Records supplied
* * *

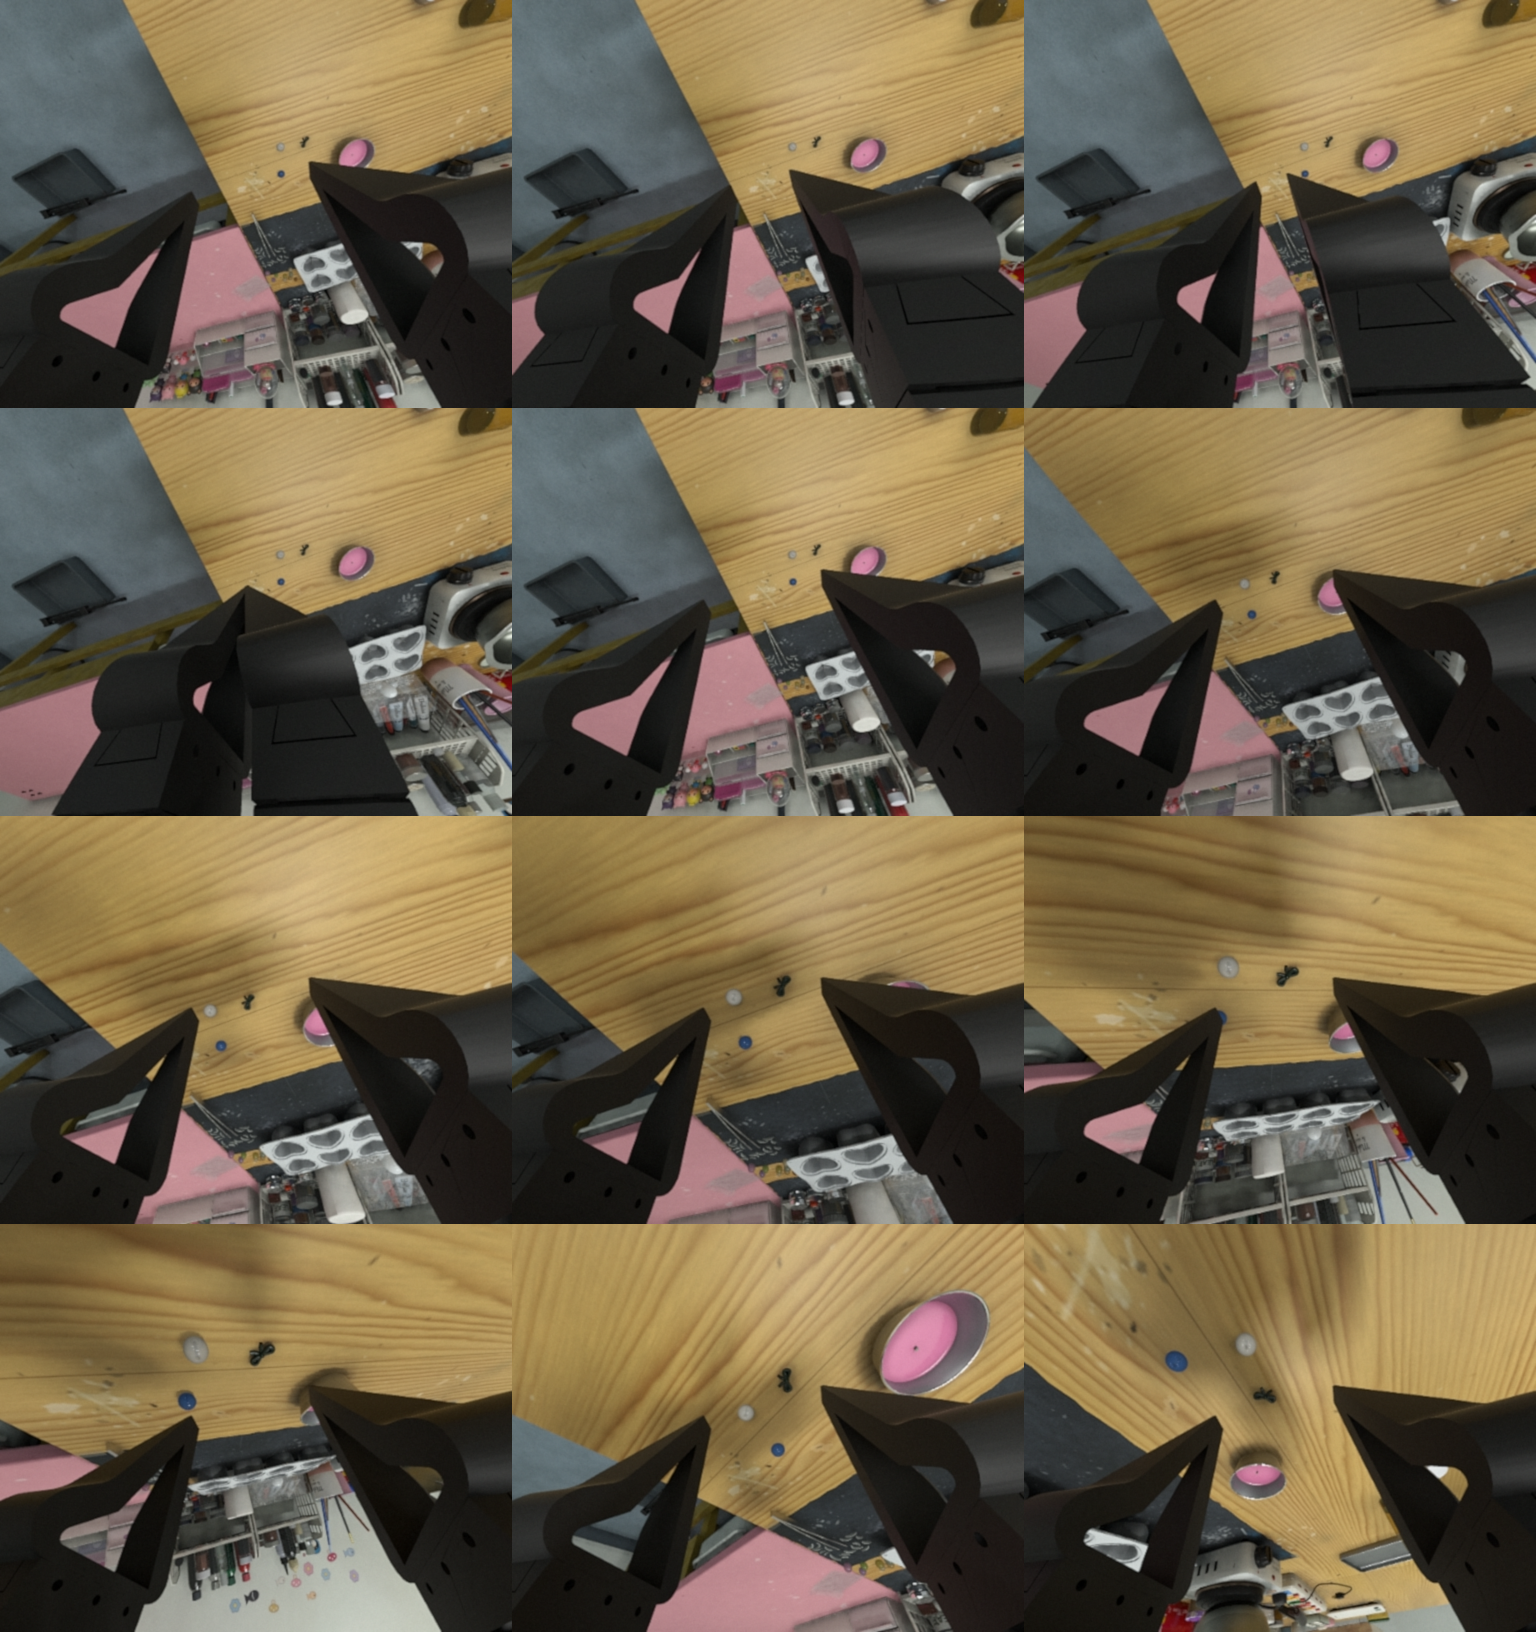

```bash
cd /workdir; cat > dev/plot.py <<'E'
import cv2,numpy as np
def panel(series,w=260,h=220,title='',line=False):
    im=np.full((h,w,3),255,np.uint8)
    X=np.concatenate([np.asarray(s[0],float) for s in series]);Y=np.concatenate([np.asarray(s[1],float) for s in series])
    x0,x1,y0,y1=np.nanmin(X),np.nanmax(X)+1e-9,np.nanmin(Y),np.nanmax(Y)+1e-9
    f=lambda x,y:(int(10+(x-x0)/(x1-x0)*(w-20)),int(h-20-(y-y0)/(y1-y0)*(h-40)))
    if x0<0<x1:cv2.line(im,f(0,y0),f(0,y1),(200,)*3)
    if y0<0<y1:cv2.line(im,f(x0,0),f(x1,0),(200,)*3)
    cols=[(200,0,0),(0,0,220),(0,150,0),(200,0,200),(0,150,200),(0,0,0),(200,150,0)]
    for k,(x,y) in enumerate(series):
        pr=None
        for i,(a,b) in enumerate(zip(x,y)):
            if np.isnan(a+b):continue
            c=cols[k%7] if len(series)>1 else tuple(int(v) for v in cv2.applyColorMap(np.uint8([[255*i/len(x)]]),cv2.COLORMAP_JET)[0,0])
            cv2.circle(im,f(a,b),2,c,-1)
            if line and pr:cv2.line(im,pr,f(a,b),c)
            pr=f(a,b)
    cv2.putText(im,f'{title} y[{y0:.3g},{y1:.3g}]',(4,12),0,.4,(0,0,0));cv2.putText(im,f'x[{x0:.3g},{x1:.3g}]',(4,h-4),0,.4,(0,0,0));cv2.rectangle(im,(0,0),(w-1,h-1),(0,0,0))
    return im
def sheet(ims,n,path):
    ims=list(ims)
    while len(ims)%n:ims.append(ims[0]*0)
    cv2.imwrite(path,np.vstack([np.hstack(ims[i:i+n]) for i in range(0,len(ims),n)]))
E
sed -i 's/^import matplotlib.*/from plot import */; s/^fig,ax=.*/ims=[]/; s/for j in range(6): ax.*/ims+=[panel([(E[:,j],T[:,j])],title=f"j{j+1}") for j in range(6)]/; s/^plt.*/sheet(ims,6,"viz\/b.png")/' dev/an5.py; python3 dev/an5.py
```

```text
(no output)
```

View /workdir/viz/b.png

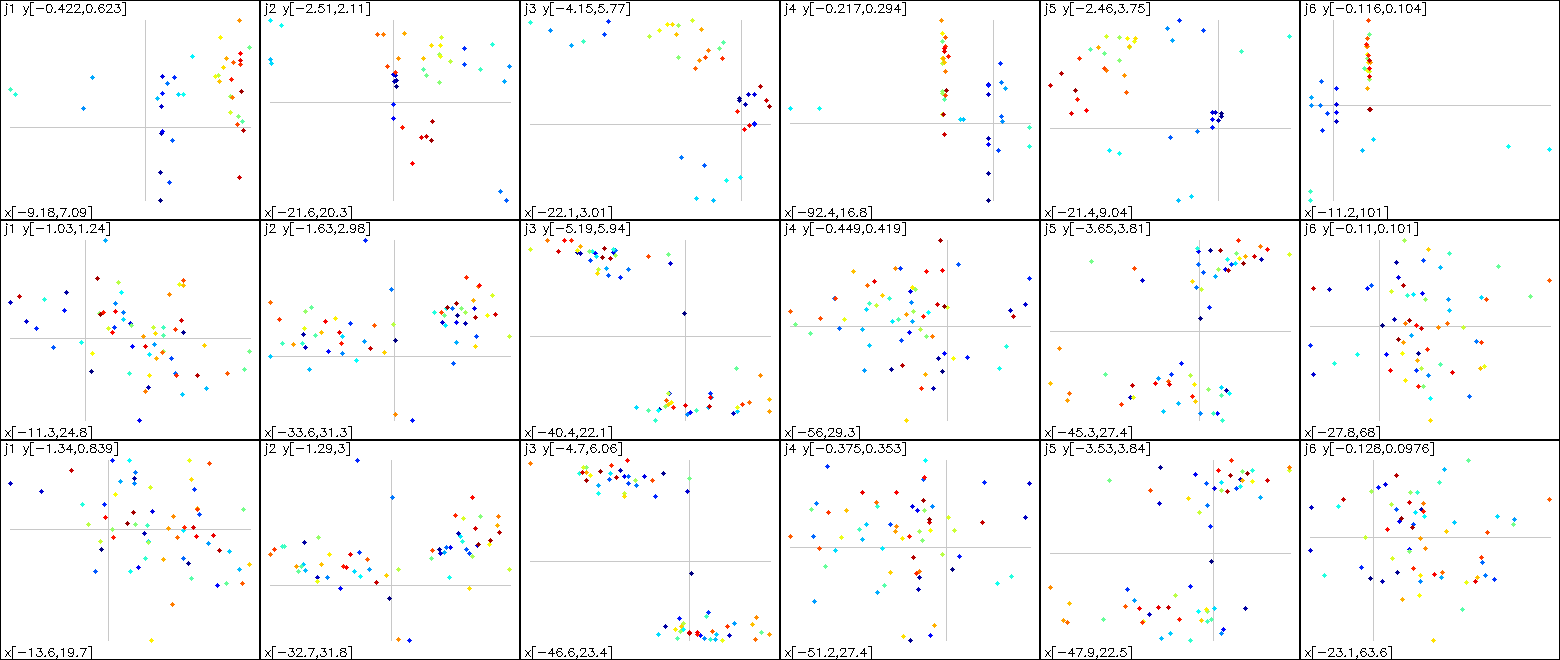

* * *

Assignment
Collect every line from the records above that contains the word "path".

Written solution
def sheet(ims,n,path):
    cv2.imwrite(path,np.vstack([np.hstack(ims[i:i+n]) for i in range(0,len(ims),n)]))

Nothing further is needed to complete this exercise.